Les festivités se terminent par des festins.
Petit à petit, la fête de Samain est tombée dans l’oubli dans la plus grande partie de la France. Il faut cependant noter que la Bretagne, la plus celtique des régions françaises, a conservé l’habitude de laisser un peu de nourriture sur les tables et de raviver le feu avant d’aller dormir le soir du 31 octobre. Les Bretons souhaitent ainsi honorer leurs morts dont les âmes reviennent sur terre dans la nuit précédant la Toussaint.
Cette coutume qui a survécu jusqu’à la fin du 19ème siècle est certainement un héritage de la fête gauloise.
Halloween
Comme la plupart des fêtes d’origine païenne, le Samain a bénéficié d’une « christianisation ». Dans la première moitié du 9ème siècle, le pape Grégoire IV déplace officiellement la date de la Toussaint du 13 mai au 1er novembre. Les deux fêtes sont assimilées l’une à l’autre. De plus, au siècle suivant, une fête est célébrée en l’honneur des défunts, le lendemain de la Toussaint, soit le 2 novembre. Il est difficile de ne pas associer cette commémoration à la fête du Samain qui permet aux défunts de communique avec les vivants.
Si la Toussaint et le Jour des Morts ont persisté au fil des siècles pour arriver jusqu’à nous, le Samain a peu à peu disparu de nos régions.
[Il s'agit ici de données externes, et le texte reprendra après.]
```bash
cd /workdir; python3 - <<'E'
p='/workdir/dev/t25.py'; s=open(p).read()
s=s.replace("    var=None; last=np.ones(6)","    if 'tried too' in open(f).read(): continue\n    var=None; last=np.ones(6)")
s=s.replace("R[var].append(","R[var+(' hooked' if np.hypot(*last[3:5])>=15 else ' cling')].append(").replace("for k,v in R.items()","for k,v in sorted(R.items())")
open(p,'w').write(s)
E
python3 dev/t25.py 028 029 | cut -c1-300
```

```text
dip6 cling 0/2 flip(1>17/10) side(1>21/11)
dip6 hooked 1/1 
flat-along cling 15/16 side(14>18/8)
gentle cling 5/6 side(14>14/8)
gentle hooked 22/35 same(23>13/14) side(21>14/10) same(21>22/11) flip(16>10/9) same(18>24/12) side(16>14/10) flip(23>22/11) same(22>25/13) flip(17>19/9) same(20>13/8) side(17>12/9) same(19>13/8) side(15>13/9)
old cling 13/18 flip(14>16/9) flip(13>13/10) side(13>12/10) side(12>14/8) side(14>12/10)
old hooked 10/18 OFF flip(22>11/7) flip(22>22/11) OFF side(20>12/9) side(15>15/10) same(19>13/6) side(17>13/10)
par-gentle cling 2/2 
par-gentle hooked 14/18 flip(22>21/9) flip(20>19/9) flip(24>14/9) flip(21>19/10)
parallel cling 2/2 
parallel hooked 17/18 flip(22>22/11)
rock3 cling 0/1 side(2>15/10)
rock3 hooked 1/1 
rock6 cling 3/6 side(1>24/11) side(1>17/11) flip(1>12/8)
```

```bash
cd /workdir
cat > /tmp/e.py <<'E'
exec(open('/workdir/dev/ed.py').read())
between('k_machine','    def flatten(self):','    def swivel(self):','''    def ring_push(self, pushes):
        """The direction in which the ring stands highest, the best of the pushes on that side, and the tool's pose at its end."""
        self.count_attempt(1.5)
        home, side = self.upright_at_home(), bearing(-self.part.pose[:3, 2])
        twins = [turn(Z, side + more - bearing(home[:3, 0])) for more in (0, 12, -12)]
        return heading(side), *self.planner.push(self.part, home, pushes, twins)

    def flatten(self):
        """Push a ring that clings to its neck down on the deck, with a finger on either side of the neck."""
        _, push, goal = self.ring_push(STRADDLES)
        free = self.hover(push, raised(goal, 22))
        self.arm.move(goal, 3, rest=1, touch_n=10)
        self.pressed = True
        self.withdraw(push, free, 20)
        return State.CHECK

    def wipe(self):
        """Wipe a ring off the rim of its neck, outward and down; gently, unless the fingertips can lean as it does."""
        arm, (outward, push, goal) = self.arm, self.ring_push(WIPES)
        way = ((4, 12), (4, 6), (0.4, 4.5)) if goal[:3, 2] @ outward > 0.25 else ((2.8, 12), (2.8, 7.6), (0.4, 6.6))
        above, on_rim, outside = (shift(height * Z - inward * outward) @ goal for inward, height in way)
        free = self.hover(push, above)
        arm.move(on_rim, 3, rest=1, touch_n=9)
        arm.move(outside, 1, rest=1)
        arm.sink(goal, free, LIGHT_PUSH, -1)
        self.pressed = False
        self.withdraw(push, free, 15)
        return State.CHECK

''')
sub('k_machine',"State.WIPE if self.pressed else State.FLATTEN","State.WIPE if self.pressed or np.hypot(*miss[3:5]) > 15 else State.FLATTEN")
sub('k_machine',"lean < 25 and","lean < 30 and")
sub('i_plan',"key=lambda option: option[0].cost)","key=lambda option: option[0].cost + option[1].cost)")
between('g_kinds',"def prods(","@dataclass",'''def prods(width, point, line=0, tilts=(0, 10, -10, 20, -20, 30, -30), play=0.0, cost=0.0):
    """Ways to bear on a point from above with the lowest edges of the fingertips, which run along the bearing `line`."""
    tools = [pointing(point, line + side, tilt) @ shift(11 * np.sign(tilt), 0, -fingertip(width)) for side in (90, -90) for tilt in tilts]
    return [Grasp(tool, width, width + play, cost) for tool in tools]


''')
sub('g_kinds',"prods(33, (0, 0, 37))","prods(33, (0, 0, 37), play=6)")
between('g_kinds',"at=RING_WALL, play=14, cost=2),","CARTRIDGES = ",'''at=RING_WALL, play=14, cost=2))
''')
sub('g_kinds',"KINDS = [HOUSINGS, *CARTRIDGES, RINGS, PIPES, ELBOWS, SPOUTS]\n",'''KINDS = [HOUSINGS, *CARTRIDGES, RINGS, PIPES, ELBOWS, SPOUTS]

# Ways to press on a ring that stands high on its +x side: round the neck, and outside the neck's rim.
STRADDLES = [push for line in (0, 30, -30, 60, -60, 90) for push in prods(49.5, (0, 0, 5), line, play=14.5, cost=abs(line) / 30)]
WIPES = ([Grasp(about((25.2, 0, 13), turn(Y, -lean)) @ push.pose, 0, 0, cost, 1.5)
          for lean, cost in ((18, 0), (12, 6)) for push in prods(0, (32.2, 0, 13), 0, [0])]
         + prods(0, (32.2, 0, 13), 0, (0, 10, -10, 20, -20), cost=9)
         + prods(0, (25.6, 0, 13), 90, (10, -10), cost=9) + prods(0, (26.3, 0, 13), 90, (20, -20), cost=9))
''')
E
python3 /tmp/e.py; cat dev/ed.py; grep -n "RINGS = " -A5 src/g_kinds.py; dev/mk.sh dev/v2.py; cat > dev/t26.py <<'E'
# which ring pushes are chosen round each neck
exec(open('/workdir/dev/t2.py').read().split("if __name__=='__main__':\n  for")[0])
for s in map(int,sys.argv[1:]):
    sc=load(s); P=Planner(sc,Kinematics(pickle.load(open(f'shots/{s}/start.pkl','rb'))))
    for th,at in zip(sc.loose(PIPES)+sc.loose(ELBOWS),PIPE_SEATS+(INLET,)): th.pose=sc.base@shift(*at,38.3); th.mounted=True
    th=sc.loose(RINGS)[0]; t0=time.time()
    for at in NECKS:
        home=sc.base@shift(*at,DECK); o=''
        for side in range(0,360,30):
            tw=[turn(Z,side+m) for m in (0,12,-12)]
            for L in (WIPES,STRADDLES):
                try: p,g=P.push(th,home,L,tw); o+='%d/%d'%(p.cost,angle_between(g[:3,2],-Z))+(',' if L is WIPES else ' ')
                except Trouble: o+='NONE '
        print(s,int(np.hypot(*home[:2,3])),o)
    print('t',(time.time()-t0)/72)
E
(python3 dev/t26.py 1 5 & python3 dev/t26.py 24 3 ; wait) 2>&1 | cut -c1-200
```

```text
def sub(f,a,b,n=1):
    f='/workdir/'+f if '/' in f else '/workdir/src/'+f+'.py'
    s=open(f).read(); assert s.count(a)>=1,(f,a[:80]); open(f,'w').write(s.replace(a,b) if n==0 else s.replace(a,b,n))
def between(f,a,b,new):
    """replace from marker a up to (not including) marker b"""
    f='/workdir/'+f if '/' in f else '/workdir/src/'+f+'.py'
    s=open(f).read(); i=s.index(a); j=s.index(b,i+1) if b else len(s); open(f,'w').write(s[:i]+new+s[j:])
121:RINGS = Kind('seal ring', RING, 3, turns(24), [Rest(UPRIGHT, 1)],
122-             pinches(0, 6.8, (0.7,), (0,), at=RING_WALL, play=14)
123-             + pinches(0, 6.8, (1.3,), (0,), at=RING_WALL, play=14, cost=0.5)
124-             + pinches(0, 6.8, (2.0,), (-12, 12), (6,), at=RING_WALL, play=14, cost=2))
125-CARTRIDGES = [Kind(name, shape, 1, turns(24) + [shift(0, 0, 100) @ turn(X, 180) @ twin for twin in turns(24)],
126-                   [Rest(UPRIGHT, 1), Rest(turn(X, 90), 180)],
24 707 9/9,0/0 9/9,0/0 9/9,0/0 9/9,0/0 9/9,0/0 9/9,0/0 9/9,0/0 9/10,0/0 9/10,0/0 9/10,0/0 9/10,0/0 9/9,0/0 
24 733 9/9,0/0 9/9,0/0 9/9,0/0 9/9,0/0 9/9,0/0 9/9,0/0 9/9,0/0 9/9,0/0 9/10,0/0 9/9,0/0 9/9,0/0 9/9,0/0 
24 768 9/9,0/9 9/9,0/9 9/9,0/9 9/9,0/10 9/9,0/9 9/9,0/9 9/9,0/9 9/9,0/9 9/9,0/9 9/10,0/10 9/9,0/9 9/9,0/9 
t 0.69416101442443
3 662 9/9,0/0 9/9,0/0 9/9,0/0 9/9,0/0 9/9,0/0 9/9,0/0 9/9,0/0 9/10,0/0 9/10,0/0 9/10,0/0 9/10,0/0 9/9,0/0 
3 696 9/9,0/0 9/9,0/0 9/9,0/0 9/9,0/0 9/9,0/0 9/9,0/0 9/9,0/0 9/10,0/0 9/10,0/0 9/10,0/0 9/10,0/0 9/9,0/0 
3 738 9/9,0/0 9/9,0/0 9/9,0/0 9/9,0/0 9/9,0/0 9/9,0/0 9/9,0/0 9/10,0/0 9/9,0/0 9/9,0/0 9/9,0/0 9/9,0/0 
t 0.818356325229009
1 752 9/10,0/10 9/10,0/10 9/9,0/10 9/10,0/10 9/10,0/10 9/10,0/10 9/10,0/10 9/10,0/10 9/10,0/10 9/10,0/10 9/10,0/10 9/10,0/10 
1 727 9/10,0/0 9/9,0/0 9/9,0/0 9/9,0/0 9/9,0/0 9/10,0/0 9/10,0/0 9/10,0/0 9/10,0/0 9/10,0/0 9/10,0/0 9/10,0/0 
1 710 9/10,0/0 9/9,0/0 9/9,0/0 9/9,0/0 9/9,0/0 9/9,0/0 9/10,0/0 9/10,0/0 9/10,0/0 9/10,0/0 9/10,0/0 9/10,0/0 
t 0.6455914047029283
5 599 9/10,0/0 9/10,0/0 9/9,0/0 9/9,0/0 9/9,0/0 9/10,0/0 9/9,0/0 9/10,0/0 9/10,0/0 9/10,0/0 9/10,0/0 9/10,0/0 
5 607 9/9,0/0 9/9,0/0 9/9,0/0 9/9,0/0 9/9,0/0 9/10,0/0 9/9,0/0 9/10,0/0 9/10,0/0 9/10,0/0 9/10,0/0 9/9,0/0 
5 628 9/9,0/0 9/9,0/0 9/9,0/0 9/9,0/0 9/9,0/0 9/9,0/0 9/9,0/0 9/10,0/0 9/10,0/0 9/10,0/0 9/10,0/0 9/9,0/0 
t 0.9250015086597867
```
Il n’en est cependant pas de même en Irlande, un pays où la culture celte reste vivace.
Lorsque les Irlandais fuyant la Grande Famine qui ravage leur pays de 1845 à 1852, ils émigrent notamment vers les États-Unis et emportent leur culture et leurs coutumes dans leurs bagages.
C’est ainsi que prend naissance la fête d’Halloween dans le « Nouveau Monde ».
Bien des années plus tard, elle fait son grand retour en Europe ce qui explique que beaucoup de personnes pensent que Halloween est une fête américaine alors qu’elle a pris naissance, il y a bien longtemps, en Europe.
De nos jours, les enfants déguisés en squelettes, sorcières ou citrouilles se rassemblent dans la soirée du 31 octobre et vont de maison en maison pour réclamer quelques friandises … sous la surveillance de leurs parents, bien entendu. Si les personnes refusent, ils les menacent de leur jeter un sort !
La fête d’Halloween est largement « exploitée » par les commerçants qui profitent de cette occasion pour vendre non seulement les bonbons mais également des décorations effrayantes et des déguisements.
Côté cuisine, l’imagination est sans limite pour proposer des mets étranges, doigts de sorcières, soupe aux yeux ou petits biscuits en forme de fantômes.
L’ingrédient phare de cette période est bien entendu le potiron qui se décline en une multitude de versions, du potage au dessert.